Transverse myelitis is an acute inflammatory disease of the spinal cord, characterized by rapid onset of bilateral neurological symptoms. Weakness, sensory disturbance, and autonomic dysfunction evolve over hours or days, most progressing to maximal clinical severity within 10 days of onset. At maximal clinical severity, half will have a paraparesis, and almost all patients have sensory disturbance and bladder dysfunction. Residual disability is divided equally between severe, moderate and minimal or none. The causes of transverse myelitis are diverse; etiologies implicated include demyelinating conditions, collagen vascular disease, and parainfectious causes, however, despite extensive diagnostic work-up many cases are considered idiopathic. Due to heterogeneity in pathogenesis, and the similarity of its clinical presentation with those of various noninflammatory myelopathies, transverse myelitis has frequently been viewed as a diagnostic dilemma.
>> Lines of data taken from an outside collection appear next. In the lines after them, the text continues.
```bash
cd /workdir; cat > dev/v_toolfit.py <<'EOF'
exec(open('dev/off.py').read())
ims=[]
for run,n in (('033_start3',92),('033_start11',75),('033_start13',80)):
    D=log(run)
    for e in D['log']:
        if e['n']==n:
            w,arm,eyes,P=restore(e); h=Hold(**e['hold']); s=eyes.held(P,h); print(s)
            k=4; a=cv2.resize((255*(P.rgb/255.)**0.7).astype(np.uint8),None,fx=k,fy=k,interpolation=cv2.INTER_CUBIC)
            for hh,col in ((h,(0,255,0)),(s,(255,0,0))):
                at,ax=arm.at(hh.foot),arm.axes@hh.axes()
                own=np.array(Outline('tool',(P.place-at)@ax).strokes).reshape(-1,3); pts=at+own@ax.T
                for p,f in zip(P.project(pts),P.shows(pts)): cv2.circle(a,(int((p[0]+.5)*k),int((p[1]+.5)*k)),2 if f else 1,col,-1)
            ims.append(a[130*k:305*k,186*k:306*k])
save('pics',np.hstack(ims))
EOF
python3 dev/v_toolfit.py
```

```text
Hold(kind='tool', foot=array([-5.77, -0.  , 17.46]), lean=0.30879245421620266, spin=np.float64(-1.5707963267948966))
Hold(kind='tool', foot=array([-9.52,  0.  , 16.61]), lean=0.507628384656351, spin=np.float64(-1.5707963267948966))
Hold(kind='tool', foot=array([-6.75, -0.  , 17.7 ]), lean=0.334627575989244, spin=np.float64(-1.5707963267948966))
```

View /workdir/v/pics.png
However, as targeted therapies to optimize patient outcome develop, timely identification of the underlying etiology is becoming increasingly important. In this review, we describe the imaging and clinical features of idiopathic and disease-associated transverse myelitis and its major differentials, with discussion of how MR imaging features assist in the identification of various sub-types of transverse myelitis. We will also discuss the potential for advanced MR techniques to contribute to diagnosis and prognostication.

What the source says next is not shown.